[Smt-talk] Headlam on Orbifolds

Ildar Khannanov solfeggio7 at yahoo.com
Sat Mar 14 09:51:02 PDT 2009


Dear Dmitri,
 
thank you very much for your elaborate clarification. I am especially excited to hear the distinction between NR theory and your own. I remember Richard Cohn discussing the two-step paradox at one of the West Coast Chapter conferences. Indeed, the two half-step moves have to be interpreted in some way and placed in a context of a theory. I think both Lewin's transformational idea and RN parsimony are not considering topology yet, while your approach is all about topology.
 
To your taxi-cab metric I would add "the 7 bridges of Koenigsberg," or, my favorite, a comparison of a bagel with the handbell.
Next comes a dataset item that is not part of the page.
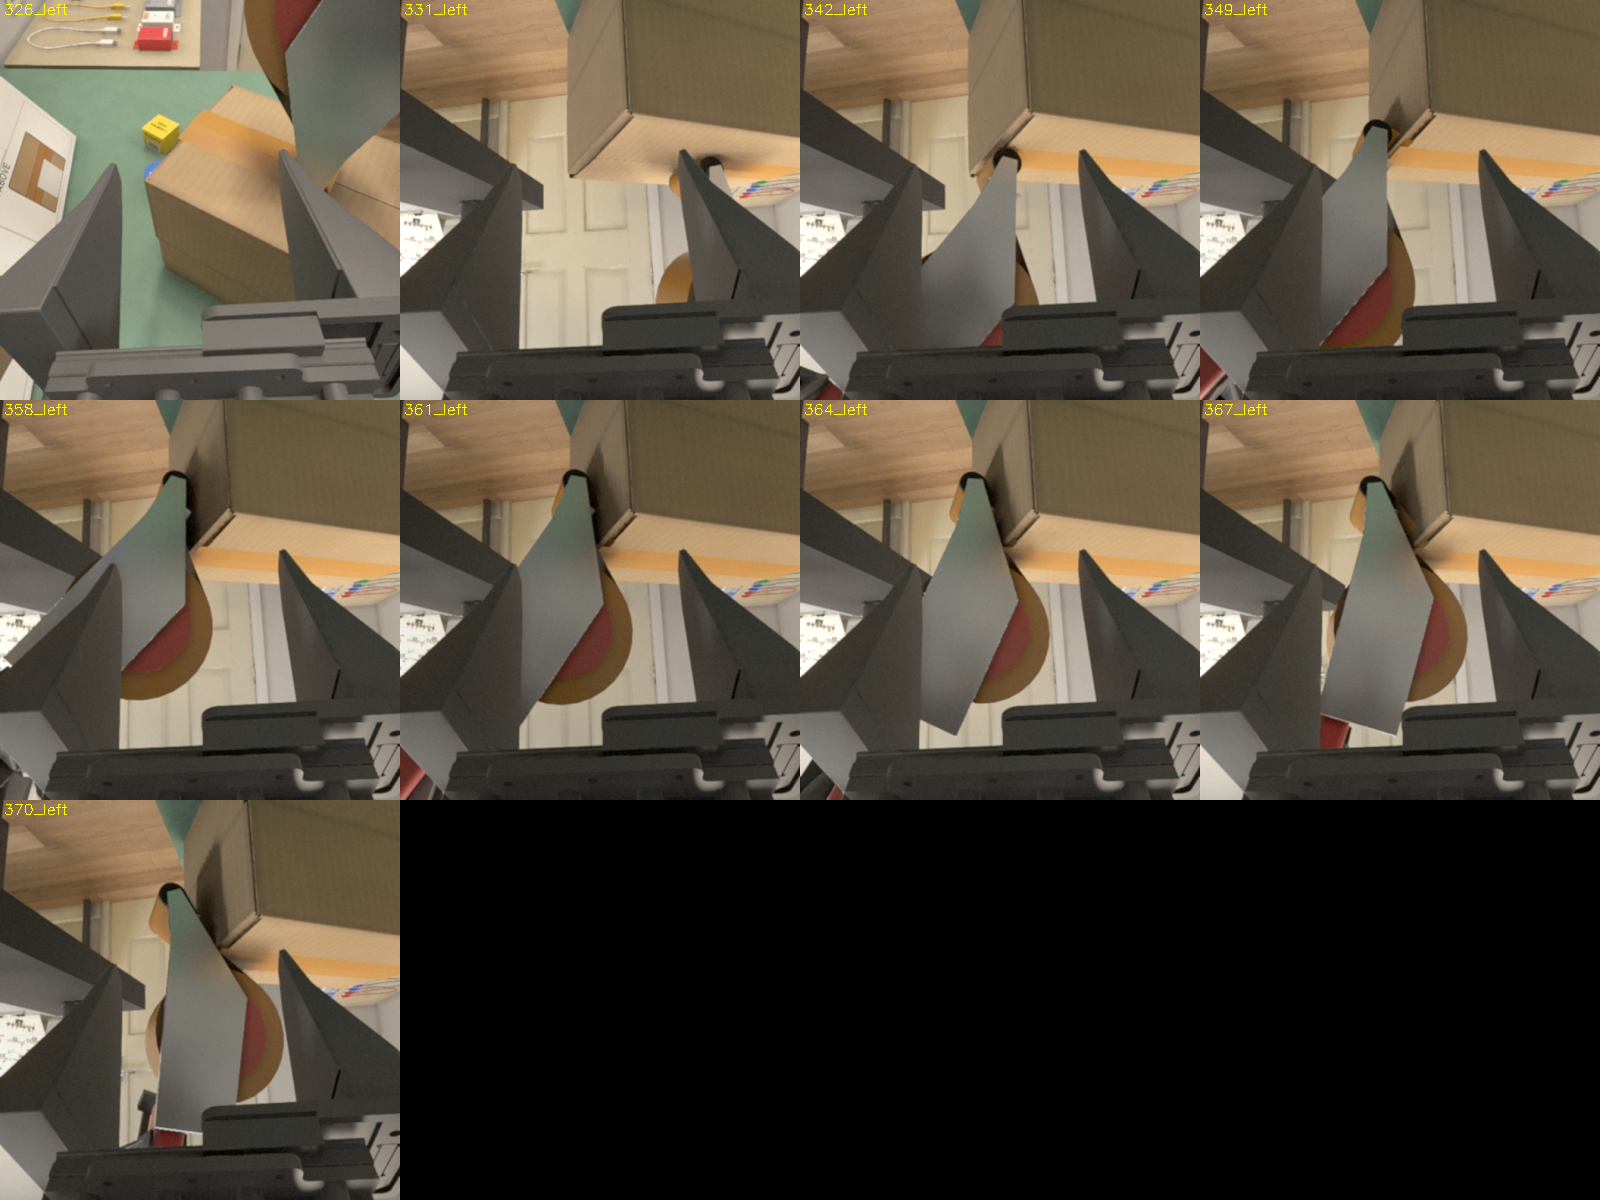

The ultimate fun of topology is that "size does not matter," or that size is conditional upon the system of measurement or underlying space. Two parallel straight lines do not cross. Two parallel straight lines necessarily cross if they are located on a sphere (Lobachevsky). In general, the novelty of topology can be seen in the difference between the blueprint and the map, or between the topographical map and topological map, in which the latter suggests spatial logic without imposing a single measurement system.
 
I do not see any problems with your approach, but I have some questions to basic assumptions about adjacency made by Schenkerian and Fortean theories. Yes, there is a phenomenon of melodic stepwise motion and it plays an important role in music. It was known well before Schenker and voice leading has been the goal of many national pedagogic systems of the past.  But this motion does not override other factors such as tonal functions. They work together making harmony, or part-writing (as mentioned in one of latest postings), a heterogeneous system. Harmonic progression cannot be reduced to melodic stepwise motion by debunking the tonal function, but it needs melodic stepwise component for the coherence of the finished product. In fact, the requirement of stepwise motion is mandatory for inner voices, it is applied to melodic voice together with the demand for strong functional relationship, but it is not mandatory for the bass.  In general, it is nice
 to see voices in a progression moving stepwise, but what is the engine that moves them, if not the tonal function? What makes the G “wanting to go to C?” What does the word “resolution” mean to you? 
 
 
 In this respect, I see no problems feeding a different data into your system. Let us imagine that a semitone does not represent the smallest distance in all cases. Ernst Kurth wrote so much about B to C relationship, that this distance is not the closest and it takes much energy to cover it. Schenkerians also talk about “neighbor leap,” meaning that a leap can function as an adjacency. Motion from C to G seems to present a larger distance than that from C to C#. For a mathematician this is the fact.. For a person who has spent 11 years in Ear Training class studying tonal structure this is not exactly so. From a certain point of view, the distance between C and G is small. The distance from G to C is even smaller (our musical space is warped!). The distance from C4 to C5 is almost indistinguishable. 
 
If you need a mathematical explanation, look no further than Nicomachus. Greeks were also preoccupied with the relationships of tones and applied math in their analyses. They have found that a superparticular relationship rules harmony. Duplex (1 ands 2), sesquialtera (2 and 3), sesquitertium (3 to 4), sesquiquartum (4 and 5) and sesquiquintum (5 to 6). And nowadays, the superparticular numbers are called “smooth numbers.” Is not this what Richard and you are looking for in voice leading? In this calculation, the semitone represents the relationship of unrelated numbers. As for the Schenker’s graphic representation of voice leading, topology can provide an interesting turn. For centuries, the stars in constellation Centaurus were considered to be adjacent to each other. It is known today that alpha Centauri is just 1.4 parsecs from the Earth while beta Centauri is whopping 107 parsecs. There is, however, a proxima Centairi, the adjacent to alpha,
 but nobody for centuries has seen it. 
 
 
Best wishes,
 
Ildar Khannanov
Peabody Conservatory
Johns Hopkins University
Baltimore, MD.
solfeggio7 at yahoo.com



--- On Fri, 3/13/09, Dmitri Tymoczko <dmitri at Princeton.EDU> wrote:


From: Dmitri Tymoczko <dmitri at Princeton.EDU>
Subject: Re: [Smt-talk] Headlam on Orbifolds
To: "Ildar Khannanov" <solfeggio7 at yahoo.com>, "smt-talk Talk" <smt-talk at societymusictheory.org>
Date: Friday, March 13, 2009, 5:12 PM



Ildar wrote:








I am sorry for playing a devil's advocate for a moment. Of course, I appreciate your great work with geometry. It is just sometimes the topoloical aspect is overshadowed in your presentations by a simpler  principle of measurement by half-steps (which probably come from Neo-Riemannian understanding).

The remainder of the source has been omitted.